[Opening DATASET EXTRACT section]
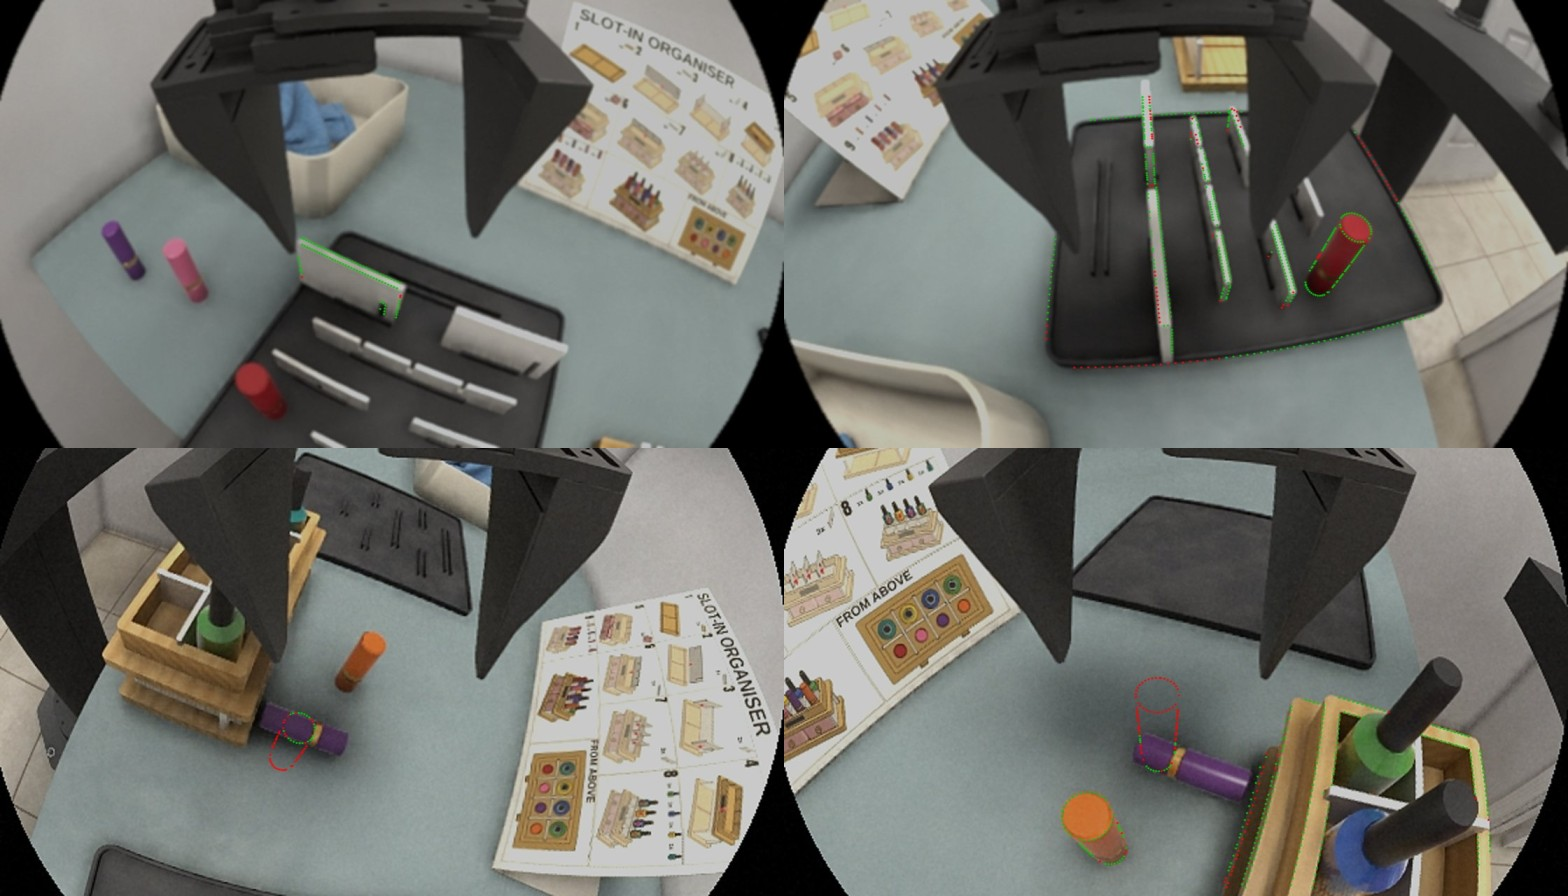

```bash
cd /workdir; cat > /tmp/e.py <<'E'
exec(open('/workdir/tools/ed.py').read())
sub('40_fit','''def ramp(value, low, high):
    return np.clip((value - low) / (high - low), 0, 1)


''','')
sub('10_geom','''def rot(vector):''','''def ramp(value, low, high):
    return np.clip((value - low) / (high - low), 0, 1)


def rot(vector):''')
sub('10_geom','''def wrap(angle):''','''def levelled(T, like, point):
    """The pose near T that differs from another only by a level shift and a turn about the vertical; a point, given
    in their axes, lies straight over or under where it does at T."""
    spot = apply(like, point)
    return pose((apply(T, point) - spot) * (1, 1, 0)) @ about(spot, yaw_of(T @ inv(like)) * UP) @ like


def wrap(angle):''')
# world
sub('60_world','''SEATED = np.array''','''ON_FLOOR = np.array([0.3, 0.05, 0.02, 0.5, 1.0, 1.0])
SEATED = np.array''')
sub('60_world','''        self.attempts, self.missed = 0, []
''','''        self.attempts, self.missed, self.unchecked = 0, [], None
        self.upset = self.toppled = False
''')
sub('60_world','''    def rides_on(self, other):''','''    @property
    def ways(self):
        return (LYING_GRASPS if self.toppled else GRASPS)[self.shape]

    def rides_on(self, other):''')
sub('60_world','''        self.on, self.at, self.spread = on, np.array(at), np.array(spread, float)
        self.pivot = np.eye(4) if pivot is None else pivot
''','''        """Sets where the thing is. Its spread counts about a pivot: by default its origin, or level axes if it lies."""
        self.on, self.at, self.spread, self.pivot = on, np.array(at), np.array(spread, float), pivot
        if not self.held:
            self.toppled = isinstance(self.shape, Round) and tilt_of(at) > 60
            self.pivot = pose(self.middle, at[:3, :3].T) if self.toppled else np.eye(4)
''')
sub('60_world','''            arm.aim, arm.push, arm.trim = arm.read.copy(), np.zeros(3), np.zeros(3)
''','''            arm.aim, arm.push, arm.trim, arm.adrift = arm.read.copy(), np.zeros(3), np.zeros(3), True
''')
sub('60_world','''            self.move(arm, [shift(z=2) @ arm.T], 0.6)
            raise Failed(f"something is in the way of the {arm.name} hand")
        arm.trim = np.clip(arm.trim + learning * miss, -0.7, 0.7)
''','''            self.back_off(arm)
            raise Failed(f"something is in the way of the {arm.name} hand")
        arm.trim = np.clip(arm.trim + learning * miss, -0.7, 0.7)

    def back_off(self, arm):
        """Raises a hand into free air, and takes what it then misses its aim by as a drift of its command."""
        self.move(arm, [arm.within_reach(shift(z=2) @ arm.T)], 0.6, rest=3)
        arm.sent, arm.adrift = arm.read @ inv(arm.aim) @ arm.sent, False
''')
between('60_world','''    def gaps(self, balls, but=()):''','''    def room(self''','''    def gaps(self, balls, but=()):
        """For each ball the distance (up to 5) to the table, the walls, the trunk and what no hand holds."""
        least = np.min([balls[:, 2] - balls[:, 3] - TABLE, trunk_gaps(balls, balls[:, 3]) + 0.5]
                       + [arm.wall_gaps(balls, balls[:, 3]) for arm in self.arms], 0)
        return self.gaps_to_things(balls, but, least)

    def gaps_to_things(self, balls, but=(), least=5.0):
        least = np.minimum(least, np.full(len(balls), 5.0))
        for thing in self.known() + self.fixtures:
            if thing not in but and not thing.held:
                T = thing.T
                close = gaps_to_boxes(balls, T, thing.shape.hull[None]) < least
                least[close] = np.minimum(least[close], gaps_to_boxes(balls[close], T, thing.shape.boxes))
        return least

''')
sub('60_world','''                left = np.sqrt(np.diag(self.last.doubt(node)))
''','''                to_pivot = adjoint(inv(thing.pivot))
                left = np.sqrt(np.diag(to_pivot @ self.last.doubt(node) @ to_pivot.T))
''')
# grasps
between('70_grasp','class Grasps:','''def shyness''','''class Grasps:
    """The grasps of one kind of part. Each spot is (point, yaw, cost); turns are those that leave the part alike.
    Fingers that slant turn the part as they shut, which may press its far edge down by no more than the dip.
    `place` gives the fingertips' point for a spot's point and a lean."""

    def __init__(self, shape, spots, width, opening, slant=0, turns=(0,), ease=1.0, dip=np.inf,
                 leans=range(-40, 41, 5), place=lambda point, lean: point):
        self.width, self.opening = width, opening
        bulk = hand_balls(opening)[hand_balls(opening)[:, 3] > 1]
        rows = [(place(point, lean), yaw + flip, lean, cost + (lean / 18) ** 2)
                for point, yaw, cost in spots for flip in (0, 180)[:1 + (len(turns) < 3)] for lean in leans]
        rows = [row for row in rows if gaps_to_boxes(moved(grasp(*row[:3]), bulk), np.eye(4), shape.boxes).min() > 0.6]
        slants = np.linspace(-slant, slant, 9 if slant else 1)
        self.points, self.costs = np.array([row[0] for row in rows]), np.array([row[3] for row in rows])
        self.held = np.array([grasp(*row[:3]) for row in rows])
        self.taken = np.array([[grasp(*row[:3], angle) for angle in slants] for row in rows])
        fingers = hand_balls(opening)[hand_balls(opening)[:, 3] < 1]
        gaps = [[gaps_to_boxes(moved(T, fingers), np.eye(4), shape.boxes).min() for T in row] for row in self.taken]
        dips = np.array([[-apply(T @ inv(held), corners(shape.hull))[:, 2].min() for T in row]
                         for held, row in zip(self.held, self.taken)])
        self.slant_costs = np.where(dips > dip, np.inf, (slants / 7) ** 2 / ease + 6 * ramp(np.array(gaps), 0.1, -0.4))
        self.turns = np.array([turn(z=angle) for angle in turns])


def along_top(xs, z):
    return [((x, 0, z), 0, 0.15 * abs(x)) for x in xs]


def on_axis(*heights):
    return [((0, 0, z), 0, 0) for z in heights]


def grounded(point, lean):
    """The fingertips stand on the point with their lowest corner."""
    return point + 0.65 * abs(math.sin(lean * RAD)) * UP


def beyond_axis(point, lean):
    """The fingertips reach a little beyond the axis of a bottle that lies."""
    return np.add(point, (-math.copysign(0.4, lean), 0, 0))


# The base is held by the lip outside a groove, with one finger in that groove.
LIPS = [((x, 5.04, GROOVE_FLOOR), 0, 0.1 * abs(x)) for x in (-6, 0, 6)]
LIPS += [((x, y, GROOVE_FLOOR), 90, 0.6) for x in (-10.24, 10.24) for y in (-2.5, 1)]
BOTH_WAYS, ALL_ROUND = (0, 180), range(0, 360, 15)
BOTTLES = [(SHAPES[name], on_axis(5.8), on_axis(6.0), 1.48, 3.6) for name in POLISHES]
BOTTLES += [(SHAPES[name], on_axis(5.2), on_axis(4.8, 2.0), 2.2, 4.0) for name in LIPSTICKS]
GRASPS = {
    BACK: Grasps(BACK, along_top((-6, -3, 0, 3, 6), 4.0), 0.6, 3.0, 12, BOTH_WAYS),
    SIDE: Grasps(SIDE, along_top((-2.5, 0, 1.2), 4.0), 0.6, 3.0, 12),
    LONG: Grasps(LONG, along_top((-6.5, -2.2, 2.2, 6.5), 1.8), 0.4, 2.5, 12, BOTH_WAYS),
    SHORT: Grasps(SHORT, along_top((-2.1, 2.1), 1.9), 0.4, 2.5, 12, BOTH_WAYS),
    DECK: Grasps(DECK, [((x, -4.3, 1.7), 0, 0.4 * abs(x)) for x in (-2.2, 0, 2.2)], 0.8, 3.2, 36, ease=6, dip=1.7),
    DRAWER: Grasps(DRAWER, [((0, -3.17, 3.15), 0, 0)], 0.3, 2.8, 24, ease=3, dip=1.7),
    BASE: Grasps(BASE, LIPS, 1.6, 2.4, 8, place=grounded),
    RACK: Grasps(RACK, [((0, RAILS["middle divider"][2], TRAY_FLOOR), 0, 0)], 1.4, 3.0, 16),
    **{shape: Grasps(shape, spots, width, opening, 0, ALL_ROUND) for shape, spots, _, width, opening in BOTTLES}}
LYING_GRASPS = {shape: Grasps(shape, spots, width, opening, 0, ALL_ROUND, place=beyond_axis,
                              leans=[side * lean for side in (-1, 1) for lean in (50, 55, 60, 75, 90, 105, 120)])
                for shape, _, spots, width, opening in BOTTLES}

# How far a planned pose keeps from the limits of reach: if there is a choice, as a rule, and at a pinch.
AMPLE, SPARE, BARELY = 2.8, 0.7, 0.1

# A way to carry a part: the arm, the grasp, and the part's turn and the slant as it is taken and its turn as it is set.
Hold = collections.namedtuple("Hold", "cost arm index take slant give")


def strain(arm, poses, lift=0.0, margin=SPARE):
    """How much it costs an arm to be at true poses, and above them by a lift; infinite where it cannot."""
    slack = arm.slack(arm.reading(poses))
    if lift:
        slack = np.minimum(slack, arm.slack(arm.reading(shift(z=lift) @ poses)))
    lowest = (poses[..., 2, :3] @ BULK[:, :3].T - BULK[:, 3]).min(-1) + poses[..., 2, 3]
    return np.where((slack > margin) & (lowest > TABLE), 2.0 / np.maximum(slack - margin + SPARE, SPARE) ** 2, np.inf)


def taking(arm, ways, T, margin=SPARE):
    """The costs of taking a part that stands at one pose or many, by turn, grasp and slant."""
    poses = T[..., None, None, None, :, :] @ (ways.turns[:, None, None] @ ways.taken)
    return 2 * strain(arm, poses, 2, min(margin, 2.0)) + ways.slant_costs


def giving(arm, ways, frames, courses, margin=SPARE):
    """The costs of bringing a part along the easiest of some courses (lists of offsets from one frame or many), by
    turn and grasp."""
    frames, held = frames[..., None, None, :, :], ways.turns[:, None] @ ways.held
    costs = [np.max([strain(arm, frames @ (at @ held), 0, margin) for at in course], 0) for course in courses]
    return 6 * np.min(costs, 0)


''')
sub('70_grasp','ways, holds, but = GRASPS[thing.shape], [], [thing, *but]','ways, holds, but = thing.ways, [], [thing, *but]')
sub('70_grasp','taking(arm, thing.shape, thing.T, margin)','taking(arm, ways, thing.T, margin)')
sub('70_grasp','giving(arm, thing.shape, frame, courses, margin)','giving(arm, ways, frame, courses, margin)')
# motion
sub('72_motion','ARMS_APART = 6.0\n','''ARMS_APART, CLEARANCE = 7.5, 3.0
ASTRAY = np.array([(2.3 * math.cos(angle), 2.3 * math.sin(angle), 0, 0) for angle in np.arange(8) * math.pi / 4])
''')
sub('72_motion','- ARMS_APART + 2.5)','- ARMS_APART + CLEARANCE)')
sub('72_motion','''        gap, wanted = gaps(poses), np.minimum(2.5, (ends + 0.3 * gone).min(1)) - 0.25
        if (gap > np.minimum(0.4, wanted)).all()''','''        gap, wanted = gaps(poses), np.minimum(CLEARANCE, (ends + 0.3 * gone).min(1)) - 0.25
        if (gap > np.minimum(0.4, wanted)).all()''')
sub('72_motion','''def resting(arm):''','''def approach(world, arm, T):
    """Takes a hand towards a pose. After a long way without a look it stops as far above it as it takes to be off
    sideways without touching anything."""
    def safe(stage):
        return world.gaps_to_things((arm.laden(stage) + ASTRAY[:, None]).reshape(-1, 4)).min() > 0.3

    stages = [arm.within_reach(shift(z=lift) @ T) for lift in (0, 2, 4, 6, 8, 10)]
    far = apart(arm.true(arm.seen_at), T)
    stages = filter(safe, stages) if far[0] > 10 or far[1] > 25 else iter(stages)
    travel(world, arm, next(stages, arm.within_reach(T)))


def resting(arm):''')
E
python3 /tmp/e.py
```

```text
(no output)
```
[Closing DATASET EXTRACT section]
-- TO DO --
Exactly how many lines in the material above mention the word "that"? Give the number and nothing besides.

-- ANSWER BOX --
6